Prevalence and predictors of cancer screening in transgender and gender nonbinary individuals

Int J Transgend Health. 2024 Jan 9;25(4):957-970. doi: 10.1080/26895269.2023.2294493. eCollection 2024.

Abstract

Background: Current cancer screening guidelines for transgender individuals are guided primarily by expert opinion, and are extrapolated from guidelines for cisgender populations, despite the additional unique risks that transgender populations face in cancer risk and cancer care.

Aims: We examined adherence to current recommended screening guidelines as well as drivers of cancer screening in 192 transgender and gender-nonbinary (TGNB) individuals participating in Project AFFIRM, a multi-site longitudinal cohort study of TGNB individuals.

Methods: We used a chi-squared analysis to look for significant associations between predictors and adherence to breast, cervical, prostate and colon cancer screening. We analyzed predictors by 3 different categories: sex/gender identity, healthcare access, and socioeconomic status.

Results: Screening rates were low for breast, cervical, prostate and colon cancer in TGNB populations compared to national rates for cisgender populations. Among several significant predictors, gender-affirming surgery (hysterectomy) (p-value = <0.0001) and telling others they are transgender at a younger age (< 18) (p-value = 0.0344) were associated with increased screening adherence, while having HIV was associated with decreased screening adherence (p-value = 0.0045).

Discussion: Our results suggest that interacting with the healthcare system to obtain comprehensive cancer screening can be difficult to navigate among the other healthcare needs of TGNB individuals both on an individual and systems level. Future efforts to mitigate the barriers to screening adherence should be targeted at the healthcare system level.

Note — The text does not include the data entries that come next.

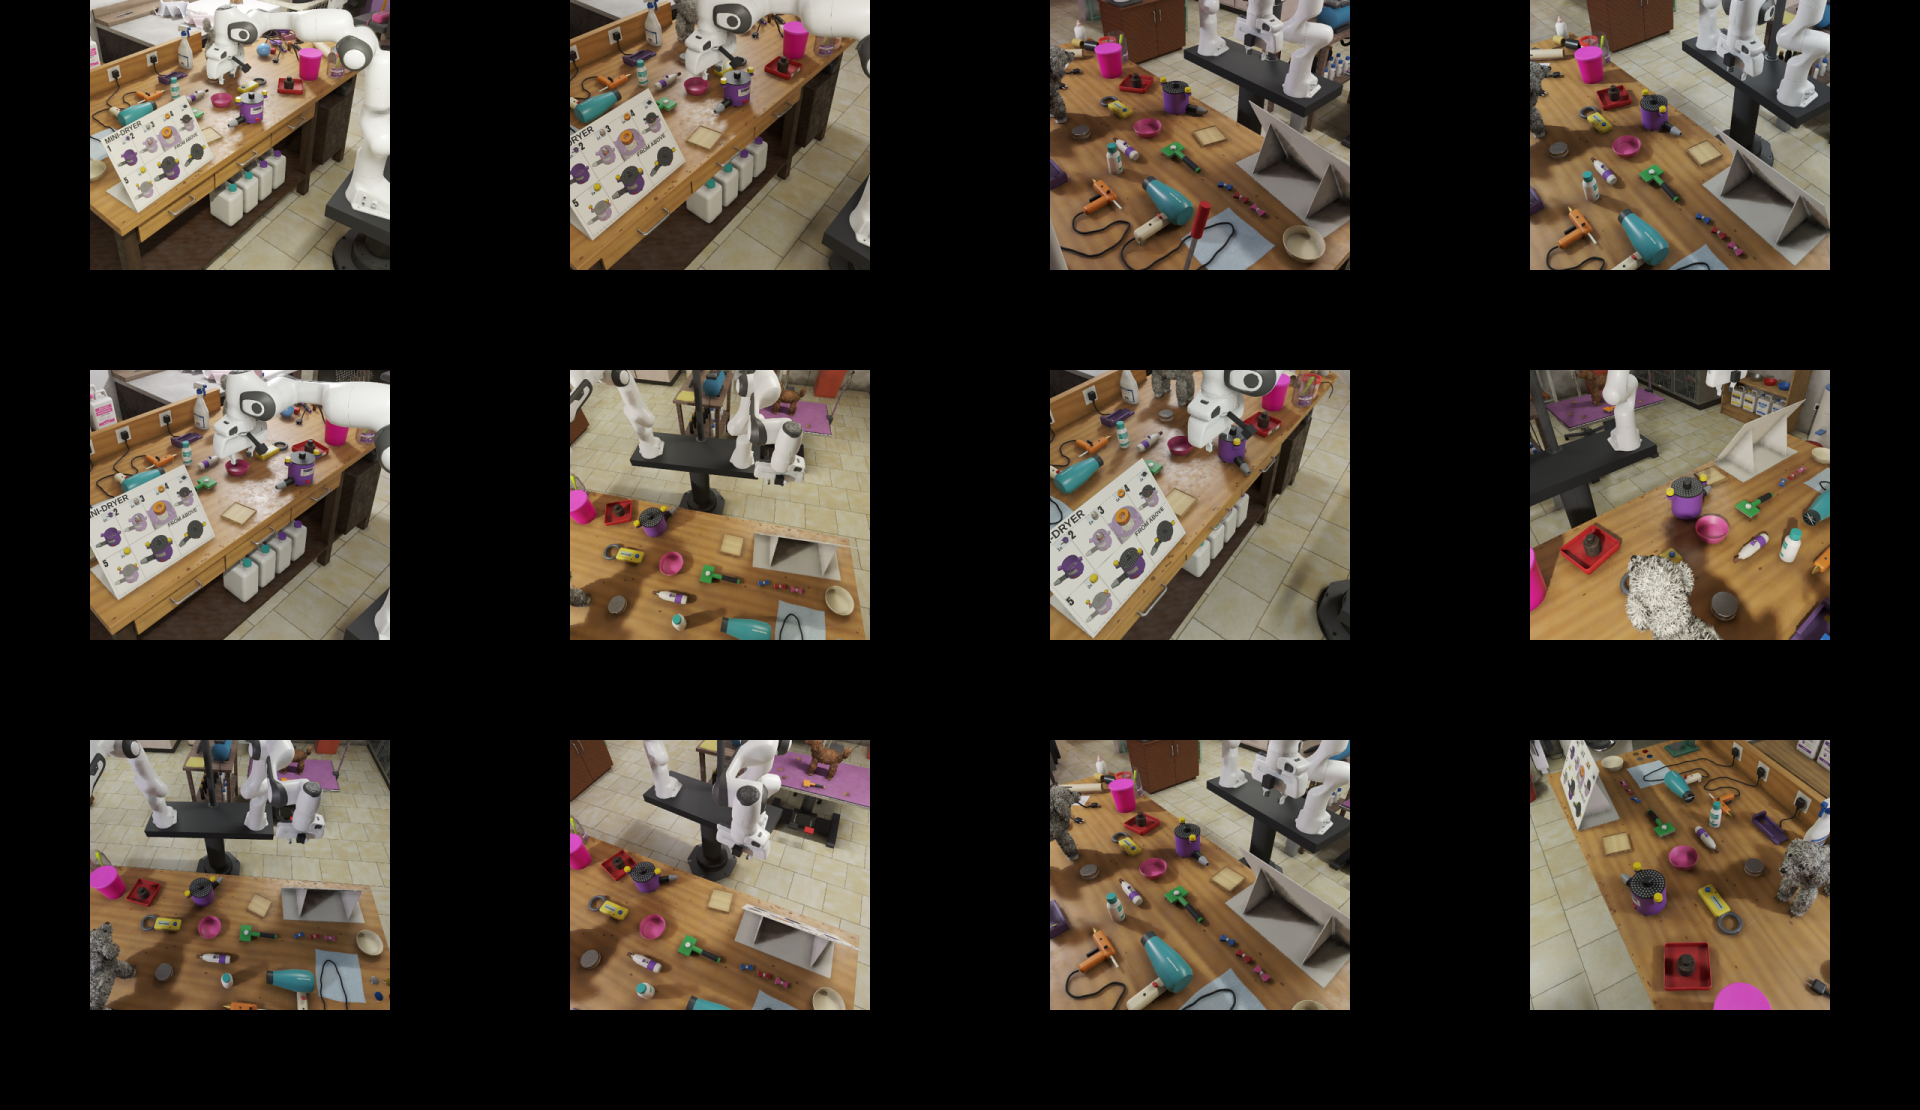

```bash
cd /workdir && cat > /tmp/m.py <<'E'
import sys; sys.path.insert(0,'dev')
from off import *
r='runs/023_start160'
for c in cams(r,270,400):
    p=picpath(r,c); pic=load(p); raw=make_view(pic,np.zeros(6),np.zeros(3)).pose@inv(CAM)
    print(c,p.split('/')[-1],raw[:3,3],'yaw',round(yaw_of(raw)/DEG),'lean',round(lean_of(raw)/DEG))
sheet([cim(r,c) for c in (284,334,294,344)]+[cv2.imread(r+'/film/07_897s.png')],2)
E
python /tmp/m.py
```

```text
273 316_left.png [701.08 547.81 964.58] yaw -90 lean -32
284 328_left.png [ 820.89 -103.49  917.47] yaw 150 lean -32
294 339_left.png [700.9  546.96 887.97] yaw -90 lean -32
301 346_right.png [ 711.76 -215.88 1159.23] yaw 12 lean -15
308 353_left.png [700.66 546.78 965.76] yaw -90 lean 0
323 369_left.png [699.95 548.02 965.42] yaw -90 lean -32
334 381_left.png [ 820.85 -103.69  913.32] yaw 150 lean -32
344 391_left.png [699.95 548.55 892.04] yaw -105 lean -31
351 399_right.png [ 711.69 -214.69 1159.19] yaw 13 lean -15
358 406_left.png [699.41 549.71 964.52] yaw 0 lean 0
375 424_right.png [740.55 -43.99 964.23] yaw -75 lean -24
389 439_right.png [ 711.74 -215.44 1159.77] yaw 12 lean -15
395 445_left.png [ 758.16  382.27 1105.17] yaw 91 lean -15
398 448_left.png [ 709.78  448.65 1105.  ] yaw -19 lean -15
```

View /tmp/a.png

Keywords: Cancer; guidelines; hormones; screening; transgender.

Grants and funding

This work was supported by Columbia University Mailman School of Public Health Innovation Fund Pilot Award. The research reported in this publication was supported by the Eunice Kennedy Shriver National Institute on Child Health and Human Development and the National Heart, Lung, and Blood Institute of the National Institutes of Health under award numbers R01-HD079603 (Bockting, PI) and R01-HL151559 (Bockting & Edmondson, MPI). The content is solely the responsibility of the authors and does not necessarily represent the official views of the National Institutes of Health.